The old joke goes that the British government has the engine of a lawn mower and the brakes of a Rolls-Royce. As the Blairites chafed against that system, "The West Wing" offered them a tantalizing vision of how life could be.

This longing was heightened by the similarities between Bartlet and Blair. They are both self-defined moral men with the ability to inspire devotional loyalty. They both think in world-changing terms and are married to dynamic, feisty, professional women. One of Blair's confidants even told the Daily Telegraph in 2003 that the psychology of the two leaders was strikingly similar. And both had as sidekicks hardened bruisers who had struggled with the demon drink (although Blair's partner was communications guru Alastair Campbell, not his chief of staff).

Other similarities were manufactured: In 2002, British media reported that the chairs in the briefing room at 10 Downing Street had been moved to re-create C.J. Cregg's White House press room. Former Blair spokesman Godric Smith even reportedly kept a snapshot of the Amazonian Bartlet press secretary on his office desk.

In 2002, "West Wing" consultant and former Clinton economic adviser Gene Sperling briefed Blair, much to the amusement of the British media. Sperling recalls young New Laborites "lobbying hard" for him to send them the latest episodes. "It would be huge for them to be able to do special showings of 'West Wings' that hadn't been seen yet in the UK," he said. (In Britain, the show runs several episodes behind the U.S. schedule, putting a premium on any news from 1600 Pennsylvania.)

The infatuation with "The West Wing" had a serious side, too. It meant that Blair's camp was used to seeing things from the American point of view -- a perspective that can make actual U.S. proposals feel more reasonable. In effect, the show acted as a distance-learning Fulbright: It helped Blairites reject the old left's anti-Americanism while providing them with a liberal pro-American narrative.

Of course, Blair would have stood with the United States after the Sept. 11, 2001, attacks and joined the invasion of Iraq with or without "The West Wing." But the show can only have bolstered his team's eagerness to understand the U.S. position and its appreciation of America's potential for good. Its perceived influence led conservative British commentator Peter Oborne to denounce Blair and his team's deployment of the "techniques, and empty morality, of 'West Wing' to rewrite the Iraq conflict."

A cynic might observe that the most realistic aspect of the relationship between New Labor and this fictional U.S. president was its one-sidedness.

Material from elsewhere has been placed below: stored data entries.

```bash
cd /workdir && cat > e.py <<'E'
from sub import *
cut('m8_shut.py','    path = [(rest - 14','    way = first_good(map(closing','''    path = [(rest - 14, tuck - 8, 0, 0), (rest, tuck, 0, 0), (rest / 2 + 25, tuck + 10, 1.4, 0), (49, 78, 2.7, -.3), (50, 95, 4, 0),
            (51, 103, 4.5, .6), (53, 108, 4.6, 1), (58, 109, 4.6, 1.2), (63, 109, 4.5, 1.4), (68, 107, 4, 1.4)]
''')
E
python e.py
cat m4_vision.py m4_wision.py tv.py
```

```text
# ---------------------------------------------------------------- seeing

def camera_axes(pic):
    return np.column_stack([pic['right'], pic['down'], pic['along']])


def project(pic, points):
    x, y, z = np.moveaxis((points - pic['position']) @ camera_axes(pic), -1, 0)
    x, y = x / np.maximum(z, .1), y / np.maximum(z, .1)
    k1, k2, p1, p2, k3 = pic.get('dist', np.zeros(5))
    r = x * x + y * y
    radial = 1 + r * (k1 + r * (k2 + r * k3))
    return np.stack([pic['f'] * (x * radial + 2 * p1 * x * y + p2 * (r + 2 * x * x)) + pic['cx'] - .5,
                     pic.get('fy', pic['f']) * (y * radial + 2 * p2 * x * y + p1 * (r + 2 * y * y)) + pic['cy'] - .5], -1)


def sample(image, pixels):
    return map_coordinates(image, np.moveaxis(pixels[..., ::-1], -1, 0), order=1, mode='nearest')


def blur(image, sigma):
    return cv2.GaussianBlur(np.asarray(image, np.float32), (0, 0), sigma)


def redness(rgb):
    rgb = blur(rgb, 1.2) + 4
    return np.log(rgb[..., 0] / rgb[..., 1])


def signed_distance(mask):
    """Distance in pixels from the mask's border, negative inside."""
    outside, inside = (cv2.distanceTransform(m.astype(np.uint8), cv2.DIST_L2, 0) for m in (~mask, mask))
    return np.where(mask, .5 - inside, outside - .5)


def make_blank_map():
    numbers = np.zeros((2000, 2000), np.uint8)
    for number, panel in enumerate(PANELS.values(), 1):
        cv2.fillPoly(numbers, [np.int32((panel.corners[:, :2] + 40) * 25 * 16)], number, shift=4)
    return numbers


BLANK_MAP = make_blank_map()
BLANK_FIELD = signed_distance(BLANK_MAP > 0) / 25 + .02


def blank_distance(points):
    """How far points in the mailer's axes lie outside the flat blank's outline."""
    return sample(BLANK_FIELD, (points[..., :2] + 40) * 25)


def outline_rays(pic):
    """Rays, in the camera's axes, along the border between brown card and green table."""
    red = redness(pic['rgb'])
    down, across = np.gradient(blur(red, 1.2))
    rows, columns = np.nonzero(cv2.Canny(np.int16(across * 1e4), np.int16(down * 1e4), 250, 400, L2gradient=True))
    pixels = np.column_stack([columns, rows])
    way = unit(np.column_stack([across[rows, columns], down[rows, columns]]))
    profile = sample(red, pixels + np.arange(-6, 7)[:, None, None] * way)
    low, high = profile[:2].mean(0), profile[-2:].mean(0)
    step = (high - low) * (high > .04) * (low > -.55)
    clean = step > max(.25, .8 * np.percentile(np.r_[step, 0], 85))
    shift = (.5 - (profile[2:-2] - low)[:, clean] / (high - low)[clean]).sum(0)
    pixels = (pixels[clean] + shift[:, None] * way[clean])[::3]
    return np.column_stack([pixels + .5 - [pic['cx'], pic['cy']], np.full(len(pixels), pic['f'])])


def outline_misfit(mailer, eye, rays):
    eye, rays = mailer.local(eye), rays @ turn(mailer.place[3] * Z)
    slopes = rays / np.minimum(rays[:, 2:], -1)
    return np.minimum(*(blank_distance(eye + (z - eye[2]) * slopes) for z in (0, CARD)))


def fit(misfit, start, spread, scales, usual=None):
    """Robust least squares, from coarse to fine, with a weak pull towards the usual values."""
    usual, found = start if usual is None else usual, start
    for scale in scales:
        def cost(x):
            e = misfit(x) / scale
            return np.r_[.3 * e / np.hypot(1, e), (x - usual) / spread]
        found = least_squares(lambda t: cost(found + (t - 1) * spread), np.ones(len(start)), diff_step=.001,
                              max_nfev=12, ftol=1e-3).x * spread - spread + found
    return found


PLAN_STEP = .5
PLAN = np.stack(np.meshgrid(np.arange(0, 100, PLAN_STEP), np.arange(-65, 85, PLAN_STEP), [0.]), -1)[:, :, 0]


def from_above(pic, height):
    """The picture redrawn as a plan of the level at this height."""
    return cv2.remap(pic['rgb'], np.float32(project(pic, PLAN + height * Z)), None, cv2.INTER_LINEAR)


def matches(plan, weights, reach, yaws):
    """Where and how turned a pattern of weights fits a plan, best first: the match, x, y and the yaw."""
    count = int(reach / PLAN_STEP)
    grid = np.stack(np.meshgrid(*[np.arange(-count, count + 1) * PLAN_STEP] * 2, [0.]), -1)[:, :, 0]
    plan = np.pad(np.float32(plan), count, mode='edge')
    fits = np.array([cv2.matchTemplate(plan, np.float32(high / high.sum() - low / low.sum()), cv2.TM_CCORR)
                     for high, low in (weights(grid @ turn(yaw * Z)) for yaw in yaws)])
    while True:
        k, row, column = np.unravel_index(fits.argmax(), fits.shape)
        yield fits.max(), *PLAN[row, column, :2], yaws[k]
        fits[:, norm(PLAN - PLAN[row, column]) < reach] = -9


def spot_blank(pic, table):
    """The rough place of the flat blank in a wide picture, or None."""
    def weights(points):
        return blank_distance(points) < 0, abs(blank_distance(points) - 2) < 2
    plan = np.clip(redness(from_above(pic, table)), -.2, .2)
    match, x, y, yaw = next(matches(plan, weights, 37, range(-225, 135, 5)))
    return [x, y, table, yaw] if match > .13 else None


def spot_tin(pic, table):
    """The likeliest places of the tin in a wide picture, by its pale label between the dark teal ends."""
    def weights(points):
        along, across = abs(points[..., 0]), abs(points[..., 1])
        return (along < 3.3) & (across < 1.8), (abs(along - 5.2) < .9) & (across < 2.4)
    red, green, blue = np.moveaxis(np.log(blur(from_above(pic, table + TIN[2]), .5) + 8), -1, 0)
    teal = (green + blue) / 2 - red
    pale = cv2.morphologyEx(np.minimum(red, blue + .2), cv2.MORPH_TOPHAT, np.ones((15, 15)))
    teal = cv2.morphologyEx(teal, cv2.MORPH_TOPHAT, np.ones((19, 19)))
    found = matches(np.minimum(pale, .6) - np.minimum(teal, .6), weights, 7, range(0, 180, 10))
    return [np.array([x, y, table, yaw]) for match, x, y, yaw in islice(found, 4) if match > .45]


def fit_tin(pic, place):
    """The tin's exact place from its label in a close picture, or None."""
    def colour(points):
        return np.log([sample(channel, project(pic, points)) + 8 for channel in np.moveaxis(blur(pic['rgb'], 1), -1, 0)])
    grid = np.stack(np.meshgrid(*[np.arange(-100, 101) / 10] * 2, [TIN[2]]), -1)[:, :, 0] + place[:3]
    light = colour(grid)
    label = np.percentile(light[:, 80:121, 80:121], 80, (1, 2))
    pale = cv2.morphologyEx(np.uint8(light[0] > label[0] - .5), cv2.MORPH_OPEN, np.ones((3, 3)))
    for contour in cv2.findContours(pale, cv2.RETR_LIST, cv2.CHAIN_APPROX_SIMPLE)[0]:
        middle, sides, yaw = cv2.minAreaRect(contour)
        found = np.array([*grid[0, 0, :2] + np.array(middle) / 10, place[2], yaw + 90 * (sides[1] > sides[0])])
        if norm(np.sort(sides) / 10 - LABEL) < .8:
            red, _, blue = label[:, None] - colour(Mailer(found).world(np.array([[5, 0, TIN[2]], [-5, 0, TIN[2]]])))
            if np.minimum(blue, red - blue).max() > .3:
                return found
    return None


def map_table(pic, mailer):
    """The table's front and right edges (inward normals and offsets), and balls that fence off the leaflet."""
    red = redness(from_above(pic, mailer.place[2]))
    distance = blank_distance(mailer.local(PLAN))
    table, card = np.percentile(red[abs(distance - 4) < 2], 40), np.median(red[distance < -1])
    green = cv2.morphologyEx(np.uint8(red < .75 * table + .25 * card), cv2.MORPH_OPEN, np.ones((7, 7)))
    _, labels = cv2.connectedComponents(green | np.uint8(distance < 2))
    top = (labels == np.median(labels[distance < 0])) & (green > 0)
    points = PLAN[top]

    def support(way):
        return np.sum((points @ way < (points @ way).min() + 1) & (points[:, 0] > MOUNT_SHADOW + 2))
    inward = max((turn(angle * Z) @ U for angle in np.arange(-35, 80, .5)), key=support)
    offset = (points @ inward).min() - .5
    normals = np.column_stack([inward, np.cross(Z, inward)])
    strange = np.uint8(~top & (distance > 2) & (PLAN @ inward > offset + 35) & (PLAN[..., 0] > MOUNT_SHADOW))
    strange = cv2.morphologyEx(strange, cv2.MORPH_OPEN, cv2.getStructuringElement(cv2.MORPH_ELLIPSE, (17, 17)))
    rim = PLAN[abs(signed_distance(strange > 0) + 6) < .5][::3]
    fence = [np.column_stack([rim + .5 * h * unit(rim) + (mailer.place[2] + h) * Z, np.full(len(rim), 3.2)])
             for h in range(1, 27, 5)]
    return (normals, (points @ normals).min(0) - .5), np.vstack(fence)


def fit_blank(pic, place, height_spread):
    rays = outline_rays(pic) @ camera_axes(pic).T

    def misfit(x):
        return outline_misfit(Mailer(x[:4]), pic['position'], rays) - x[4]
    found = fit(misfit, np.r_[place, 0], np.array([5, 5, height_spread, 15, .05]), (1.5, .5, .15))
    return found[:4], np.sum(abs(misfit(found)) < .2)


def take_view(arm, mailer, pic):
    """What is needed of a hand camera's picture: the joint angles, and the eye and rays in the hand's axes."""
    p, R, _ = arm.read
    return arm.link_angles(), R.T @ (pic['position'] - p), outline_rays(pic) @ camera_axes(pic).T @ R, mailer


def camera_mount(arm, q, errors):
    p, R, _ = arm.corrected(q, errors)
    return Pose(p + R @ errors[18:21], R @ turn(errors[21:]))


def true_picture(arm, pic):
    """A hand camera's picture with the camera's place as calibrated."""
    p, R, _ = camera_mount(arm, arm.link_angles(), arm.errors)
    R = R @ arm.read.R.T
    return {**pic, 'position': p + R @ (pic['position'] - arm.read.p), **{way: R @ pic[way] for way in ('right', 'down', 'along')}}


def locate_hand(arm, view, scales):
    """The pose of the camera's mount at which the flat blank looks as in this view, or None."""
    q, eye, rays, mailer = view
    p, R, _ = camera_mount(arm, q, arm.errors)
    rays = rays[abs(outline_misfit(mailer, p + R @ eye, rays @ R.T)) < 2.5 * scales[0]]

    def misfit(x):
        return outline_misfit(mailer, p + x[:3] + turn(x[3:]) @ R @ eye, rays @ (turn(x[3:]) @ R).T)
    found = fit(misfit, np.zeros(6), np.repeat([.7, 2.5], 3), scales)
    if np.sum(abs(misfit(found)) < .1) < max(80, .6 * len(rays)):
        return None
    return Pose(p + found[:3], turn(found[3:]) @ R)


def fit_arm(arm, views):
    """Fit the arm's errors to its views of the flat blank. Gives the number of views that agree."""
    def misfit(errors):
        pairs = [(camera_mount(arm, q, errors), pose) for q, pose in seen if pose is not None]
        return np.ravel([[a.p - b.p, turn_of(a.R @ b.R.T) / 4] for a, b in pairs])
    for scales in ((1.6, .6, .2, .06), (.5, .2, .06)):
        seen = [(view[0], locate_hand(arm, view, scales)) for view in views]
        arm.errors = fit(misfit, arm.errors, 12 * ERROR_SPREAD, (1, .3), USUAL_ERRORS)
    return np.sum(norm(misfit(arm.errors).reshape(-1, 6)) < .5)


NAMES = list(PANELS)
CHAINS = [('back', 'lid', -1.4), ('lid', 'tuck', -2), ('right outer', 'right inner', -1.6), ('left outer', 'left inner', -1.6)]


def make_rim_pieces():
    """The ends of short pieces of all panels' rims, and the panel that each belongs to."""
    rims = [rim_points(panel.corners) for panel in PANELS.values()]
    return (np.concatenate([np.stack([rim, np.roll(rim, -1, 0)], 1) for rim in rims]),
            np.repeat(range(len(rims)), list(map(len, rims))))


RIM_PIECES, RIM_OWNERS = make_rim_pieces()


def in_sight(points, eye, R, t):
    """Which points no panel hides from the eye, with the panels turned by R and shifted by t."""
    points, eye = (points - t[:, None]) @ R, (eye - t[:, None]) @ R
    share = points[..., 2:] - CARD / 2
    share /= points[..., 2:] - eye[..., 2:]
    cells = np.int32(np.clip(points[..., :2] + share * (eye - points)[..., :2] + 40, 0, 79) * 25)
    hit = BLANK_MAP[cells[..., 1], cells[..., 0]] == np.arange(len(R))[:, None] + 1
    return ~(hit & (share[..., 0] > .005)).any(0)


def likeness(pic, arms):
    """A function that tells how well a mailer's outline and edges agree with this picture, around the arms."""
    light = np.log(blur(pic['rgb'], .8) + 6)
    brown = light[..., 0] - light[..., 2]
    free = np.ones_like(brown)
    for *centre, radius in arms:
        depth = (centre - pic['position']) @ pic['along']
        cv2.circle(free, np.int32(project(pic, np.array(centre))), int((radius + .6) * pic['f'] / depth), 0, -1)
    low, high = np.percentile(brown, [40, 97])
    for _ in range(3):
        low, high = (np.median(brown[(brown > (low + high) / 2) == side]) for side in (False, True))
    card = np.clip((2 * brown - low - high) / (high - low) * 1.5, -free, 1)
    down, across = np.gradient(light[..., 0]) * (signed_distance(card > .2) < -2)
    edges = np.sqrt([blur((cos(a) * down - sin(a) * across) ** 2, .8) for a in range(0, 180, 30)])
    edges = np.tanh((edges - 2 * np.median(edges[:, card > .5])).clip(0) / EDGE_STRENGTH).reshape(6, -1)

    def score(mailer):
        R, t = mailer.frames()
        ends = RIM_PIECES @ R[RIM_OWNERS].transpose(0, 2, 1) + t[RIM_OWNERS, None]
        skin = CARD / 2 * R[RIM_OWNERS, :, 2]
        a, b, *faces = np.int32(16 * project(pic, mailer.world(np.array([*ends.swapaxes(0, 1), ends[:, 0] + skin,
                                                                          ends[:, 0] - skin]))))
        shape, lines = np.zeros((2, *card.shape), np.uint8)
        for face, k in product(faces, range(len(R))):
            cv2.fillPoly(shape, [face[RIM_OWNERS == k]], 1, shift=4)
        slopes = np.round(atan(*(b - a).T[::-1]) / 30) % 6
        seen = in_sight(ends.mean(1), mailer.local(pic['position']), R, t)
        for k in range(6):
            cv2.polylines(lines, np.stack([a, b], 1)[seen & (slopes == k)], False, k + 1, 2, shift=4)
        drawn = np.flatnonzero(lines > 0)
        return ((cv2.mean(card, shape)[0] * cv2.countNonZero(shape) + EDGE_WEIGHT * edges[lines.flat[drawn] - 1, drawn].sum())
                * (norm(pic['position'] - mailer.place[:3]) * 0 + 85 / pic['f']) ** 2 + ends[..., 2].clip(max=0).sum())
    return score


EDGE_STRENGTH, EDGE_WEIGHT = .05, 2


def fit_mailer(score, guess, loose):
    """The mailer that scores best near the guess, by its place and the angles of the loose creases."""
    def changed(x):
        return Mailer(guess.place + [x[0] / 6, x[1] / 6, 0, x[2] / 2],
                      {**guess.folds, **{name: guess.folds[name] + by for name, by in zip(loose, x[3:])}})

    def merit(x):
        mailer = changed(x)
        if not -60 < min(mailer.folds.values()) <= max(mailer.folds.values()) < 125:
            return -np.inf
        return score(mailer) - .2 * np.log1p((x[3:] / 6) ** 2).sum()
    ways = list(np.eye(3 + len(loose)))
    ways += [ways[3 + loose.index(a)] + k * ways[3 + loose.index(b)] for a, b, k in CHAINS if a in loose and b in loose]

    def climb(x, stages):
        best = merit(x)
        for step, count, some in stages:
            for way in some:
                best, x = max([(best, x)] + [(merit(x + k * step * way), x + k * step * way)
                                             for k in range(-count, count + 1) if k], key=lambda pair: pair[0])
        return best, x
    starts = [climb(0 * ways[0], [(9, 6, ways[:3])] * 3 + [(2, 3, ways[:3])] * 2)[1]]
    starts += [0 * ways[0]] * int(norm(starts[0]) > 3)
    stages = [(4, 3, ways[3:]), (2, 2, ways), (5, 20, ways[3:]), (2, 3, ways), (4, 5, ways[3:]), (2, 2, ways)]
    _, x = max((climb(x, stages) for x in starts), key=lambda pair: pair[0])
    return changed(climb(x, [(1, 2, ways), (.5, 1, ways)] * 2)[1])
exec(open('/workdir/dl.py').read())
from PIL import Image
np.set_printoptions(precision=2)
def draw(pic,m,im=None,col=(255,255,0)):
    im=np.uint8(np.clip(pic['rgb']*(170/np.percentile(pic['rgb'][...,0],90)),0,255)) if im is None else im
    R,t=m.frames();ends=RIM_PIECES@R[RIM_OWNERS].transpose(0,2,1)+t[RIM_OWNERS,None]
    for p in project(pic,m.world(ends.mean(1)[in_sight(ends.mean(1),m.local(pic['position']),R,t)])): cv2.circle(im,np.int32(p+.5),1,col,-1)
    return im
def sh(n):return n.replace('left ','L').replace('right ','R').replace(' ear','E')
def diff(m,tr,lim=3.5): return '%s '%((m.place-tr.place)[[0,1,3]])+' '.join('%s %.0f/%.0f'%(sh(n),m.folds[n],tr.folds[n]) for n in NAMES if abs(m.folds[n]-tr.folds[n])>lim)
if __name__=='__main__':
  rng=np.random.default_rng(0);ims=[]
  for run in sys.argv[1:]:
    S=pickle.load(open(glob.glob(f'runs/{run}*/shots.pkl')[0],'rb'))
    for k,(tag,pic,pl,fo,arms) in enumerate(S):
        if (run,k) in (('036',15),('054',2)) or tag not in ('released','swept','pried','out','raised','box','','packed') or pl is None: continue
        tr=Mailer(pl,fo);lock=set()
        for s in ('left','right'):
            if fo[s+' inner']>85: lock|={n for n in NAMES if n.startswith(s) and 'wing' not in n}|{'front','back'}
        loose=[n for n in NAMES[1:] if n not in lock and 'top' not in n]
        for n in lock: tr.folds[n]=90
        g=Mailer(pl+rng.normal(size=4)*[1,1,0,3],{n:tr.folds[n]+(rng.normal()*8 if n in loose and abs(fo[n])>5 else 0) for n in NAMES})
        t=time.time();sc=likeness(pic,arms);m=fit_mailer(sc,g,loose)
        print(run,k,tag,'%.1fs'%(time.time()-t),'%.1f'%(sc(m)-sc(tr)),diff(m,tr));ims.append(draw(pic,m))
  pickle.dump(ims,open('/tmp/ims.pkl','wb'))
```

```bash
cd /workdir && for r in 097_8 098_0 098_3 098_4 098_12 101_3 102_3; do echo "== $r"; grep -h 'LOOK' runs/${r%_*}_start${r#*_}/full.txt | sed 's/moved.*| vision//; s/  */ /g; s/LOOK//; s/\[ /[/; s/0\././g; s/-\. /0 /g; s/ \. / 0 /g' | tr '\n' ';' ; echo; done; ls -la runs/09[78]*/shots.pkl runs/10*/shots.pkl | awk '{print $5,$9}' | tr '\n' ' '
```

The two most prominent British characters on "The West Wing" were the antithesis of New Labor. One was a diplomat, Lord John Marbury, called in by Bartlet to help avert nuclear war between India and Pakistan. He is drunk, eccentric, aristocratic and off-message -- all traits that New Labor despises. The other character was a female prime minister who bore more than a passing resemblance to Thatcher. And two rare parliamentary defeats for Blair can be blamed in part on the show; Blair's opponents mimicked the parliamentary tactics that Democratic Rep. Matt Santos -- played by Jimmy Smits -- deployed to win a vote on stem cell research. "It was directly inspired by 'The West Wing,' " one plotter boasted to British newspapers.

The British political class's love affair with "The West Wing" won't end after tonight's series finale, or even when New Labor leaves office. Under new leader David Cameron, the opposition Conservatives are big fans, too. Cameron has told interviewers he likes the way Bartlet "cuts through all the bull and does the right thing." The very American language he uses attests to how far up the Thames the Potomac now flows -- and helps explain why, at a time when the British public is increasingly skeptical of U.S. ambitions, the leaders of Britain's two main parties have never been more pro-American.

jforsyth@carnegieendowment.org

James Forsyth, an assistant editor of Foreign Policy magazine, is one more Brit who wishes he could be Josh Lyman.